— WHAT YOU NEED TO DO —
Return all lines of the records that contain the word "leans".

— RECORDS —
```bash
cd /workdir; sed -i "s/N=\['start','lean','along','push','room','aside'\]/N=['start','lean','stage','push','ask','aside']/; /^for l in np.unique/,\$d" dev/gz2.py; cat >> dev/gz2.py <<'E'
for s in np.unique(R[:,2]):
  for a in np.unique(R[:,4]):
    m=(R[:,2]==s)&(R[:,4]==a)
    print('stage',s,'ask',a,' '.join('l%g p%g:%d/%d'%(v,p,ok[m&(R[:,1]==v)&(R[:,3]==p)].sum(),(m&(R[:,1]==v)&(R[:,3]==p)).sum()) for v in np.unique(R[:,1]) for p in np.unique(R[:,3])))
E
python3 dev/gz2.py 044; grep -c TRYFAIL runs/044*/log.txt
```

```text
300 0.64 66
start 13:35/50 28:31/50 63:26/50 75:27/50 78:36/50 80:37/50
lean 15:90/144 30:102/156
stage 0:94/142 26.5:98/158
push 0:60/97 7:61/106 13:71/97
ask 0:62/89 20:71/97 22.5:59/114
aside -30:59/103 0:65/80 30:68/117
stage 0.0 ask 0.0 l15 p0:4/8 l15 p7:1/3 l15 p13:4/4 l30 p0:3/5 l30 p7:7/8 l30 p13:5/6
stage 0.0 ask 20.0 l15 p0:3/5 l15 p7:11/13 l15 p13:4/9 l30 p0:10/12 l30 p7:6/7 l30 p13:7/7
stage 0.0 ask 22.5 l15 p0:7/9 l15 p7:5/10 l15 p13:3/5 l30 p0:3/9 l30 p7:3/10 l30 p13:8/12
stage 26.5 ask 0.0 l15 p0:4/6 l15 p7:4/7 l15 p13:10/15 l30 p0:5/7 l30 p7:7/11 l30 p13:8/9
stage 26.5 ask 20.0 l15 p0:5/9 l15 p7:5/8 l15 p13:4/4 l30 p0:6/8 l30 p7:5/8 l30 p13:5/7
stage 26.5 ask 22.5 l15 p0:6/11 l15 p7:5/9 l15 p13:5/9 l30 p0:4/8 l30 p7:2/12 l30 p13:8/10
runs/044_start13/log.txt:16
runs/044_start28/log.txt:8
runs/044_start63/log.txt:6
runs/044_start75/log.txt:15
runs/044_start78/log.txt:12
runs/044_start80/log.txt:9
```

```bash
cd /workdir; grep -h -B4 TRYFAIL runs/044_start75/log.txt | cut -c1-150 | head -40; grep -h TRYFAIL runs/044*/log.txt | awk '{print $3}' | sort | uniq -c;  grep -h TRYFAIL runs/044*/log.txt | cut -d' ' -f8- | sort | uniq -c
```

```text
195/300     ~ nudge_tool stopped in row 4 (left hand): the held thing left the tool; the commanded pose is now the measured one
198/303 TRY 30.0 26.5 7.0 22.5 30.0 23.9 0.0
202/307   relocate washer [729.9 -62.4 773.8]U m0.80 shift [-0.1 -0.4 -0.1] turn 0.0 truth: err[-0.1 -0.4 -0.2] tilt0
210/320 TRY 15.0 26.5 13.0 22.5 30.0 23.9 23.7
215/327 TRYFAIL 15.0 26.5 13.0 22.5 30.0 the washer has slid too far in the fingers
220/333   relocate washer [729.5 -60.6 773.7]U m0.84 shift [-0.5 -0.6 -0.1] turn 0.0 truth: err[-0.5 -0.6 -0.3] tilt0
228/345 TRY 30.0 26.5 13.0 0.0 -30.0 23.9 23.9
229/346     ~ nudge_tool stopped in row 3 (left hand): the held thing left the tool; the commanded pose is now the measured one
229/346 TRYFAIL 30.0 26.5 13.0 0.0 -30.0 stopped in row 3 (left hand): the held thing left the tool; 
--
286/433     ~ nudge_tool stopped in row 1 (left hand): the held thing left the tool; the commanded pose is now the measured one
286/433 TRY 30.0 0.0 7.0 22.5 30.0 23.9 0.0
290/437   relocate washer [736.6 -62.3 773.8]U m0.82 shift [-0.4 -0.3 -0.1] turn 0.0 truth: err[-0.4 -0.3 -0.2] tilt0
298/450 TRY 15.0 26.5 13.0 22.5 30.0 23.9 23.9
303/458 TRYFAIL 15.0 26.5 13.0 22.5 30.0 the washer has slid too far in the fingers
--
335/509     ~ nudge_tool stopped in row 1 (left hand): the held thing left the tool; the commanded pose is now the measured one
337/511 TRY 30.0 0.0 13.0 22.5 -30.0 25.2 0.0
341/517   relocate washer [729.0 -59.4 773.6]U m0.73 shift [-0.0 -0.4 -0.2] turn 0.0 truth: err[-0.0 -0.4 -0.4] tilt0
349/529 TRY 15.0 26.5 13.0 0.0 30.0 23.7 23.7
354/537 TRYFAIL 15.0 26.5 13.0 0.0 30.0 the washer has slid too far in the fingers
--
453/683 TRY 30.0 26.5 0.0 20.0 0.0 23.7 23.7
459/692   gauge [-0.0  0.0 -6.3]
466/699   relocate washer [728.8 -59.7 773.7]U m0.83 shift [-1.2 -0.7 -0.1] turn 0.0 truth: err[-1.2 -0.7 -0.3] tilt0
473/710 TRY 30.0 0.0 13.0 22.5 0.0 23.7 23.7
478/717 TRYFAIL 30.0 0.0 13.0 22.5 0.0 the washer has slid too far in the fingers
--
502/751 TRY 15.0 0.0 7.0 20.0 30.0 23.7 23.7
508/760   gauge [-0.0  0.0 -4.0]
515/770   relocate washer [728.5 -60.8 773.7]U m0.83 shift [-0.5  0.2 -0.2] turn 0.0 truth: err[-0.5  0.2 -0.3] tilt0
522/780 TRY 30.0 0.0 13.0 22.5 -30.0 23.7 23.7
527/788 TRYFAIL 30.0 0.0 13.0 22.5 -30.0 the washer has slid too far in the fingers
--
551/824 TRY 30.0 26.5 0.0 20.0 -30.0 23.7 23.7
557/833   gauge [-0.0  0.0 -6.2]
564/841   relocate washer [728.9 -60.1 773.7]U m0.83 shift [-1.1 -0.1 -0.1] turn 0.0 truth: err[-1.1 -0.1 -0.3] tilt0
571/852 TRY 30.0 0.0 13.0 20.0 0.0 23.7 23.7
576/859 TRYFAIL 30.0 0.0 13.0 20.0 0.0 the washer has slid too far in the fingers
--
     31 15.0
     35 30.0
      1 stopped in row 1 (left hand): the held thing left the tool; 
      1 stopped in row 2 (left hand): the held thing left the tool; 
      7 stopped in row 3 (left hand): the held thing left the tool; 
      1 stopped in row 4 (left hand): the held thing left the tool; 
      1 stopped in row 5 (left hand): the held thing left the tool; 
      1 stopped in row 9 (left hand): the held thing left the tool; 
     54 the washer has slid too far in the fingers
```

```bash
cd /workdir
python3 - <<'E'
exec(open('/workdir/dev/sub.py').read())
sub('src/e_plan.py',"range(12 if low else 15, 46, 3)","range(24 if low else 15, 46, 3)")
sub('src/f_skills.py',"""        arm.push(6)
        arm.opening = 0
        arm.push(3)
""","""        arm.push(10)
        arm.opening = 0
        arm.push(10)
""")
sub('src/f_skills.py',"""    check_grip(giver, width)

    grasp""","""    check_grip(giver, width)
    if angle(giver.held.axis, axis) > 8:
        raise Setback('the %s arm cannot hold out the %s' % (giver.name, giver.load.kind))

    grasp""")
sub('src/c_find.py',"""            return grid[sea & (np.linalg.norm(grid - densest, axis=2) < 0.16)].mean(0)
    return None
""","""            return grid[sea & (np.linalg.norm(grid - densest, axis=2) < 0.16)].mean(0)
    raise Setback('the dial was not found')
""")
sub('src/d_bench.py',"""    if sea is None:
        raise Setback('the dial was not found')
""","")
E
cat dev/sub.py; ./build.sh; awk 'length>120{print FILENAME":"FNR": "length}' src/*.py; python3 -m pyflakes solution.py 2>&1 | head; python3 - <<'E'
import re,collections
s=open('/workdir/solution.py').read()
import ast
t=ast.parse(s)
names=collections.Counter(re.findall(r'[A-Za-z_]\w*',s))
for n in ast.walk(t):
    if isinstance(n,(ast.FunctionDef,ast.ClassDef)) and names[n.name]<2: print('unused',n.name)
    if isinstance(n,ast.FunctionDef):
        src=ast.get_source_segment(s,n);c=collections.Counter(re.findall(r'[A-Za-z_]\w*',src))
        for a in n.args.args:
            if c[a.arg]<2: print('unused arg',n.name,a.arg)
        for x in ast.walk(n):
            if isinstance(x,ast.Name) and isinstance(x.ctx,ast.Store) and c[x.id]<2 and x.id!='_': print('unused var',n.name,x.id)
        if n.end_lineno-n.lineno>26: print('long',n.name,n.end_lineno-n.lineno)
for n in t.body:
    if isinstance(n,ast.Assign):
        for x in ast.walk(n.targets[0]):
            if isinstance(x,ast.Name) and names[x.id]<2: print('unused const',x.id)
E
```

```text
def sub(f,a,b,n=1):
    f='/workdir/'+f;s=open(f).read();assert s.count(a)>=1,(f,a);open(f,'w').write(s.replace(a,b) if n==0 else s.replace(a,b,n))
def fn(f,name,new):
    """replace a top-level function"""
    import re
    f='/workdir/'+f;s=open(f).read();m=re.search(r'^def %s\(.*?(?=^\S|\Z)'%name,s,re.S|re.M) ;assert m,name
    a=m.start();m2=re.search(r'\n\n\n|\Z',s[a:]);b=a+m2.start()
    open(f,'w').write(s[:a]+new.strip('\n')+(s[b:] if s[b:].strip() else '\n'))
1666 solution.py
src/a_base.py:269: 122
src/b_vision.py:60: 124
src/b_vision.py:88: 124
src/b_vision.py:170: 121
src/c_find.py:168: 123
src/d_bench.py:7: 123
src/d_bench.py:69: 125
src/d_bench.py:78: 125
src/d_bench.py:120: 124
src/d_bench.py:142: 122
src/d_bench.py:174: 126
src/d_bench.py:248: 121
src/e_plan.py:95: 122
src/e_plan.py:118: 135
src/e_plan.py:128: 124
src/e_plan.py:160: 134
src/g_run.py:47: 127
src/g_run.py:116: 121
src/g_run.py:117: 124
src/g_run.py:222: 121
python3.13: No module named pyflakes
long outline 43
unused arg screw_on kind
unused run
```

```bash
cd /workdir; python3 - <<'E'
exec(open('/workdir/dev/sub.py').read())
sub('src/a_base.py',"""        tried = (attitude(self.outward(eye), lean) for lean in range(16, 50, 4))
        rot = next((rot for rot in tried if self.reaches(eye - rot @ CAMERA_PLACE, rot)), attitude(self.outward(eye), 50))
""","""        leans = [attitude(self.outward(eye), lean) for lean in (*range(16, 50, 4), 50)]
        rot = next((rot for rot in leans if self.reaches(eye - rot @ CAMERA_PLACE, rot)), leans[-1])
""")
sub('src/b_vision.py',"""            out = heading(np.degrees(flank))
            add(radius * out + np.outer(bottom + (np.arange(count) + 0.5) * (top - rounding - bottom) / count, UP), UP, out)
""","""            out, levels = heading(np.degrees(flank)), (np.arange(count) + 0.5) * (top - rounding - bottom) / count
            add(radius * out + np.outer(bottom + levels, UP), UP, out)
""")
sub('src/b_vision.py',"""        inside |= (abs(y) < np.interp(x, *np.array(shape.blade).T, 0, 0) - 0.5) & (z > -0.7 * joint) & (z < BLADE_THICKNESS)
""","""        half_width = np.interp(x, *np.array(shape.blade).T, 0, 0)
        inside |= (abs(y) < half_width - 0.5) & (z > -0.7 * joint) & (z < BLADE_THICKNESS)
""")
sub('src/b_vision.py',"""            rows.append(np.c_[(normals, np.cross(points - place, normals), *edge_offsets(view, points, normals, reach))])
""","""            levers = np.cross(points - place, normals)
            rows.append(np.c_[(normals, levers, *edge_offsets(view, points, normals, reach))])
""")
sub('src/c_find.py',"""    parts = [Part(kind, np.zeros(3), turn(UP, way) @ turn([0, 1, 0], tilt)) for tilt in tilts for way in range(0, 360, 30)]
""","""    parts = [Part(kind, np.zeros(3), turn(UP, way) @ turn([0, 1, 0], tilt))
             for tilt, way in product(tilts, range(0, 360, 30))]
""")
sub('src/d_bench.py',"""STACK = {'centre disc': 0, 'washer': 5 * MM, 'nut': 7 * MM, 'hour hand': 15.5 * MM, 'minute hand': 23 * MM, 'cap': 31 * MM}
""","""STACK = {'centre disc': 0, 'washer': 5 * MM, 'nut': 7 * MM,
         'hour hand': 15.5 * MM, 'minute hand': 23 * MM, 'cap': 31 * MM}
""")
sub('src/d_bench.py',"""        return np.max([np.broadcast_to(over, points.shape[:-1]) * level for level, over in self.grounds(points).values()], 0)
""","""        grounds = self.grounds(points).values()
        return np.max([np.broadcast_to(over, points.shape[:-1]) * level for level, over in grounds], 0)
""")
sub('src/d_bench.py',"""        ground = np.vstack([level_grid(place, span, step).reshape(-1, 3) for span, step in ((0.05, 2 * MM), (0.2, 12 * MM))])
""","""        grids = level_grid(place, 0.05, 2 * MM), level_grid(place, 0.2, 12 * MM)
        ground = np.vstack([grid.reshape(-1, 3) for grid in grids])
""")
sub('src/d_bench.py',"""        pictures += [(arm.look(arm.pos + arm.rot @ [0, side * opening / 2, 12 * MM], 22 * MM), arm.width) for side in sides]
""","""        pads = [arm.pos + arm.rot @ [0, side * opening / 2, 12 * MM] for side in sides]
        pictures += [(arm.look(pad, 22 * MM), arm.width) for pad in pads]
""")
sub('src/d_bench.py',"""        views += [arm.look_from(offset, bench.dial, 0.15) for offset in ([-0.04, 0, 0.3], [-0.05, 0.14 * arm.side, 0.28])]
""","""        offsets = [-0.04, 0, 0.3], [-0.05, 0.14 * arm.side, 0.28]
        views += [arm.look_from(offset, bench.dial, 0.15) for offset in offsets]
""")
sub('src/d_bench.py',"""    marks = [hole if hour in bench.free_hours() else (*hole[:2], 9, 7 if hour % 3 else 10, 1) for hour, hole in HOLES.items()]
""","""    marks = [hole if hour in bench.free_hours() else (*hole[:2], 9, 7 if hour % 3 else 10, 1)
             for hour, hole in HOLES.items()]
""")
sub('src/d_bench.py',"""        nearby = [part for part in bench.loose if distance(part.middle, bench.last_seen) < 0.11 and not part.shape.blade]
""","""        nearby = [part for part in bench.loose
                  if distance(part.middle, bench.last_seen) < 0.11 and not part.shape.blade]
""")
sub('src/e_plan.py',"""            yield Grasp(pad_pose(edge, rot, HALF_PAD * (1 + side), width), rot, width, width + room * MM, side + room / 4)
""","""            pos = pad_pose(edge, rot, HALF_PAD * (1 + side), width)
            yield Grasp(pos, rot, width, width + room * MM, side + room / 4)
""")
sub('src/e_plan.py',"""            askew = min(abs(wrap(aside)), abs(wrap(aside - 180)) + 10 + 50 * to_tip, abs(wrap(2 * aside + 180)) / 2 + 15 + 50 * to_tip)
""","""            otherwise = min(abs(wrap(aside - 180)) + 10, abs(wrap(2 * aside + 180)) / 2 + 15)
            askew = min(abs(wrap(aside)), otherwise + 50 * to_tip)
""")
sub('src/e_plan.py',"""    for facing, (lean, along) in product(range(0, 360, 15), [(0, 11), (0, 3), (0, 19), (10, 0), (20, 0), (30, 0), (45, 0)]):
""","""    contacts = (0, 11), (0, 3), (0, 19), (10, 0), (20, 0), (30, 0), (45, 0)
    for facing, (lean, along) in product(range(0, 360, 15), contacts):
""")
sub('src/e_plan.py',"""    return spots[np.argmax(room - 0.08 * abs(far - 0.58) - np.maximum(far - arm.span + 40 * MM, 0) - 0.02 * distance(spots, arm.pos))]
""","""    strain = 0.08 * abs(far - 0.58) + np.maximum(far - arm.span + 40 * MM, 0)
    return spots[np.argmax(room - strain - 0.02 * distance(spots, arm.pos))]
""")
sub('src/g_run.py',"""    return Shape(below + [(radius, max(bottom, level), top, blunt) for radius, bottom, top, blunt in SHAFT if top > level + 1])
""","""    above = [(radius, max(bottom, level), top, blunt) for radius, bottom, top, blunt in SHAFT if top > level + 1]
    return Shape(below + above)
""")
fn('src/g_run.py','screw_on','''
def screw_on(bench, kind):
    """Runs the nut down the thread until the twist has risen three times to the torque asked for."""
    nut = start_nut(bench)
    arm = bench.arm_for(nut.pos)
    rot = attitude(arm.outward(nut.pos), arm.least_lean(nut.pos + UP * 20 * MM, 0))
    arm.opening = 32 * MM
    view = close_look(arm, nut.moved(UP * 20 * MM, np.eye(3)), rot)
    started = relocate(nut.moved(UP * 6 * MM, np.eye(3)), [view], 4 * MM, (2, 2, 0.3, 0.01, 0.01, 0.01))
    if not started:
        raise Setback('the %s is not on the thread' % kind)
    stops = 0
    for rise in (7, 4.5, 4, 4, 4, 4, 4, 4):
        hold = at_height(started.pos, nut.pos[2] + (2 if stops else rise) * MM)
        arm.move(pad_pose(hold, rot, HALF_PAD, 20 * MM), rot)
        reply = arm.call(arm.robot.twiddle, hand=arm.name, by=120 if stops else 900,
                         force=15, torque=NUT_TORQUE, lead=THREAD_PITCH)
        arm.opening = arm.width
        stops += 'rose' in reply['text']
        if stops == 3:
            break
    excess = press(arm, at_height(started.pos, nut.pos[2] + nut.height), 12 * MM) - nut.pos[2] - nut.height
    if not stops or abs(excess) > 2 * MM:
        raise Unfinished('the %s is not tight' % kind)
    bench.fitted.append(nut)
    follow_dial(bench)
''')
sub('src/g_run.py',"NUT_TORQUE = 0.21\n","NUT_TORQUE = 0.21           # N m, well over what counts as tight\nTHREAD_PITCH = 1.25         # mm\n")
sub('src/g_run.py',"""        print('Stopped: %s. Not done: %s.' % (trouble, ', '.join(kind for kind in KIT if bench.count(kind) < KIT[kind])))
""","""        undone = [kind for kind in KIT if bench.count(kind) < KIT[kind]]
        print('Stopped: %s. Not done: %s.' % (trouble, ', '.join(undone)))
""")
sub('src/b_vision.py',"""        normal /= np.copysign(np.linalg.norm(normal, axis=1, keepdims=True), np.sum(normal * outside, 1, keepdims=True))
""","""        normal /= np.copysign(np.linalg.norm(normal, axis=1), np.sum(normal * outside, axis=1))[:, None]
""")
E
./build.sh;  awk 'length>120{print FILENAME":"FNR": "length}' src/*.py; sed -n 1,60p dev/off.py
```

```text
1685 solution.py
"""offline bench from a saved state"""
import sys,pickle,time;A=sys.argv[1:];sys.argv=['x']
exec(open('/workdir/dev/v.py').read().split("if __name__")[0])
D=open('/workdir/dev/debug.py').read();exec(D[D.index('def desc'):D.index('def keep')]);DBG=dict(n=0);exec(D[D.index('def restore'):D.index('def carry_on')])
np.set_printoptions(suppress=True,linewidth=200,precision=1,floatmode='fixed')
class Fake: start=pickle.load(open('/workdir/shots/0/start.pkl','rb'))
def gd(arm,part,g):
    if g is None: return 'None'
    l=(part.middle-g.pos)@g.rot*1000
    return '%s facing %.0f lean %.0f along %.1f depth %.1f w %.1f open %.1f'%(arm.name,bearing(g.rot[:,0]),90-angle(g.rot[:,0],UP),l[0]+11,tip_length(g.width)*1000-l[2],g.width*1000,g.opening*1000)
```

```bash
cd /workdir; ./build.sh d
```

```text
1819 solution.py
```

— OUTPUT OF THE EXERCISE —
""","""        leans = [attitude(self.outward(eye), lean) for lean in (*range(16, 50, 4), 50)]
        rot = next((rot for rot in leans if self.reaches(eye - rot @ CAMERA_PLACE, rot)), leans[-1])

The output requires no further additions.